Rho-modifying bacterial protein toxins from Photorhabdus species

• Entomopathogenic Photorhabdus species produce numerous protein toxins.
• Photorhabdus luminescens Tc complex toxins ADP-ribosylate Rho and actin and cause clustering of the actin cytoskeleton.
• Photorhabdus asymbiotica toxin PaTox inactivates Rho proteins by N-acetyl-glucosaminylation of a tyrosine residue.

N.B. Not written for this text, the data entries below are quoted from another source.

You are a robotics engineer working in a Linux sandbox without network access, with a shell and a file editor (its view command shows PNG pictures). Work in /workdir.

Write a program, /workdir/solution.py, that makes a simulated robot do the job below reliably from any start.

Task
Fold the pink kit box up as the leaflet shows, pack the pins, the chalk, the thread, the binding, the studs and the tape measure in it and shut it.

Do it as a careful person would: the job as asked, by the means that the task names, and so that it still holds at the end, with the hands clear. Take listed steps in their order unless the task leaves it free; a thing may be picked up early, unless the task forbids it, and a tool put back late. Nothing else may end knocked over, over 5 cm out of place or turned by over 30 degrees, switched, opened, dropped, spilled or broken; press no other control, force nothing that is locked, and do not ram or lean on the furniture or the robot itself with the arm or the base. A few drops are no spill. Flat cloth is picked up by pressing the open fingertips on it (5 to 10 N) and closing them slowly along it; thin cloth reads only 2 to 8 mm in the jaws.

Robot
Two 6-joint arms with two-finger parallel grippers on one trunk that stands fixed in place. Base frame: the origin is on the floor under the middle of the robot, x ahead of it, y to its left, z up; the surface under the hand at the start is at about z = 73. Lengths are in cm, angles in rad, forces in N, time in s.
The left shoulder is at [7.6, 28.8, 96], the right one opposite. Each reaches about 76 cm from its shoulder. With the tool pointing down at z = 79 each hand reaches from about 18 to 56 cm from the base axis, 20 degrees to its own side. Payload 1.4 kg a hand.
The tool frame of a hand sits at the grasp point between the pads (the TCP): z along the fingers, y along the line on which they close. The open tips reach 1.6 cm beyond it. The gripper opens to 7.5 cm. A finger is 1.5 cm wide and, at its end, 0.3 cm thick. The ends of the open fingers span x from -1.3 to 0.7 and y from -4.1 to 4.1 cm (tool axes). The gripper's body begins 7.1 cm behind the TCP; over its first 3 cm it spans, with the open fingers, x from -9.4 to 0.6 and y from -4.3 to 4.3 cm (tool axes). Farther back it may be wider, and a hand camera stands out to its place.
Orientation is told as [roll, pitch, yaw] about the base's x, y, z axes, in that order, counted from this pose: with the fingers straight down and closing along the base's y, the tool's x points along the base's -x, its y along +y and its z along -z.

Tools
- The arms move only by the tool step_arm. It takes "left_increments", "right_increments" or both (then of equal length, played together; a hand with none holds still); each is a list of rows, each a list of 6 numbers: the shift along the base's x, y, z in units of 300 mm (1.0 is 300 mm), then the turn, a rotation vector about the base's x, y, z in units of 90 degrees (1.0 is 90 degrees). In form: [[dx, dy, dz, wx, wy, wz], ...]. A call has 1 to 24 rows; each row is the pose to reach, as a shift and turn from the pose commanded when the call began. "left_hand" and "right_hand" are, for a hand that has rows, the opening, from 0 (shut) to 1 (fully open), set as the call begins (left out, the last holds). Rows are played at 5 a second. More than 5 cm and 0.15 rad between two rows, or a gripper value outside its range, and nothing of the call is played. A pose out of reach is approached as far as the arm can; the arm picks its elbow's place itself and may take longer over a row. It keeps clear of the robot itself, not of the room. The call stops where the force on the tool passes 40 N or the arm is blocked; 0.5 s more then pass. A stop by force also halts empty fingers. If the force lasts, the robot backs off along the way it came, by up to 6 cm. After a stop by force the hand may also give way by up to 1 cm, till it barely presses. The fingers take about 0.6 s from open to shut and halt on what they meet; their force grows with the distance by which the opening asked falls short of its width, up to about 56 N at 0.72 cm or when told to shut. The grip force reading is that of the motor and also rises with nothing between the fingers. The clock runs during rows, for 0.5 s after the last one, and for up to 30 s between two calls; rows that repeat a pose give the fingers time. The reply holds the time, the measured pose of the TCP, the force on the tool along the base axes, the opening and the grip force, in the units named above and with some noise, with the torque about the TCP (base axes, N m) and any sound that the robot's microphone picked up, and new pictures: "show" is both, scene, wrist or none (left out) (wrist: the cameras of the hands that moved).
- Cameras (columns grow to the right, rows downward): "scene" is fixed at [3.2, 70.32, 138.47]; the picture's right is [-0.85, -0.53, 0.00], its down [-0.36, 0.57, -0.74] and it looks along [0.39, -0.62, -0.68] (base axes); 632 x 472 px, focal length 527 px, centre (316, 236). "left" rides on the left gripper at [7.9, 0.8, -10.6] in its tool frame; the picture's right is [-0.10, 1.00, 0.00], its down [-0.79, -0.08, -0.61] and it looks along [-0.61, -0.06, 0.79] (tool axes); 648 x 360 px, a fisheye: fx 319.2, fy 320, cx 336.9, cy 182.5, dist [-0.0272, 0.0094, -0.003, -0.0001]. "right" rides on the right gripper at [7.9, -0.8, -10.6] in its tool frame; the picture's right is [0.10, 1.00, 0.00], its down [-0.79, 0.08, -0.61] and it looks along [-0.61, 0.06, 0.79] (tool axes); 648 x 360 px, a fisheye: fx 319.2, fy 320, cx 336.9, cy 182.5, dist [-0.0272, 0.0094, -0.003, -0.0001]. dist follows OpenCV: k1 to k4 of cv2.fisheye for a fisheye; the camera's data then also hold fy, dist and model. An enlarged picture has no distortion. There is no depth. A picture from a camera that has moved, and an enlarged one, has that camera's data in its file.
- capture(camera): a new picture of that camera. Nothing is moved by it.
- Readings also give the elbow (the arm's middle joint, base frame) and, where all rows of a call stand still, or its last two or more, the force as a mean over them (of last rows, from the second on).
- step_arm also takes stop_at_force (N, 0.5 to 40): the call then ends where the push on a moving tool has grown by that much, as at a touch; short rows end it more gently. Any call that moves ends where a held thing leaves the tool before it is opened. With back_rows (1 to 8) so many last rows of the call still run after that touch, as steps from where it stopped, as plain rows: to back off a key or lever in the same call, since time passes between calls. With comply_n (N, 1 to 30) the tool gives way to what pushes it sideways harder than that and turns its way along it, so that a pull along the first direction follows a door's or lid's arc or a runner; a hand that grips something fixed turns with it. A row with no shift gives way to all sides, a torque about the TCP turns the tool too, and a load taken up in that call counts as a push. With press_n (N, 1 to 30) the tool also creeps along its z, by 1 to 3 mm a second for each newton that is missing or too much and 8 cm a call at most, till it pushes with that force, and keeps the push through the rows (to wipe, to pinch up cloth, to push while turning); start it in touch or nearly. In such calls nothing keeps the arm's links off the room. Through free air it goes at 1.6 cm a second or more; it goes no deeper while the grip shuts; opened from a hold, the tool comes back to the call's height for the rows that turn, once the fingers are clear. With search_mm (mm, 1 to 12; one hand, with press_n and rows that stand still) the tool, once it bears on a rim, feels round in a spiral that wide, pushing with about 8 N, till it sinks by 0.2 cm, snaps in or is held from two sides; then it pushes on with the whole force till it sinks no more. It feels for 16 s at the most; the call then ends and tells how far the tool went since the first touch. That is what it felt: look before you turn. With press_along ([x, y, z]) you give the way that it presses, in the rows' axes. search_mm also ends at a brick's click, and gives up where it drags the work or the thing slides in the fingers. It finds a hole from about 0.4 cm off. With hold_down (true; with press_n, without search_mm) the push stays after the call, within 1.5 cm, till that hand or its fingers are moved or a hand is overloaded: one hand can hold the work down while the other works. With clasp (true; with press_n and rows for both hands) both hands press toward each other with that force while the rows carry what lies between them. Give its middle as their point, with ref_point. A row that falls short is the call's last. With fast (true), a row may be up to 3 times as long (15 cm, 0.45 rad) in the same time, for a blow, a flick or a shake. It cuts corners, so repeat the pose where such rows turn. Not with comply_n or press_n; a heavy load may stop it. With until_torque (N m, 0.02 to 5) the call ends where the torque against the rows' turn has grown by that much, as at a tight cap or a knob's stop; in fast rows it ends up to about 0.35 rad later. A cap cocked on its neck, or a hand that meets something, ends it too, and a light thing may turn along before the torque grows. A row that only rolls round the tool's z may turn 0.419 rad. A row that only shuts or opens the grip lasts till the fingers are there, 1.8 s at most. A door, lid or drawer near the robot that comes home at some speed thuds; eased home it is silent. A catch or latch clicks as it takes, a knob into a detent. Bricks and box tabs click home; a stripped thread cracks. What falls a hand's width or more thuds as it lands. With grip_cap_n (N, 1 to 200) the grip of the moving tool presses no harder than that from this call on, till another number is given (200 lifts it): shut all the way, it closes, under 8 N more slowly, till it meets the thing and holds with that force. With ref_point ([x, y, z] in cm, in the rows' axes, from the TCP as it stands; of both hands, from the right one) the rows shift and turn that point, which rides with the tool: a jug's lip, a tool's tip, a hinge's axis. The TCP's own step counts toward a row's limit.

• PaTox activates heterotrimeric G proteins Gq and Gi by deamidation of a glutamine residue involved in GTP hydrolysis.
• Identification of a helical subdomain involved in membrane binding of PaTox glycosyltransferase.

Photorhabdus bacteria live in symbiosis with entomopathogenic nematodes. The nematodes invade insect larvae, where they release the bacteria, which then produce toxins to kill the insects. Recently, the molecular mechanisms of some toxins from Photorhabdus luminescens and asymbiotica have been elucidated, showing that GTP-binding proteins of the Rho family are targets. The tripartite Tc toxin PTC5 from P. luminescens activates Rho proteins by ADP-ribosylation of a glutamine residue, which is involved in GTP hydrolysis, while PaTox from Photorhabdus asymbiotica inhibits the activity of GTPases by N-acetyl-glucosaminylation at tyrosine residues and activates Rho proteins indirectly by deamidation of heterotrimeric G proteins.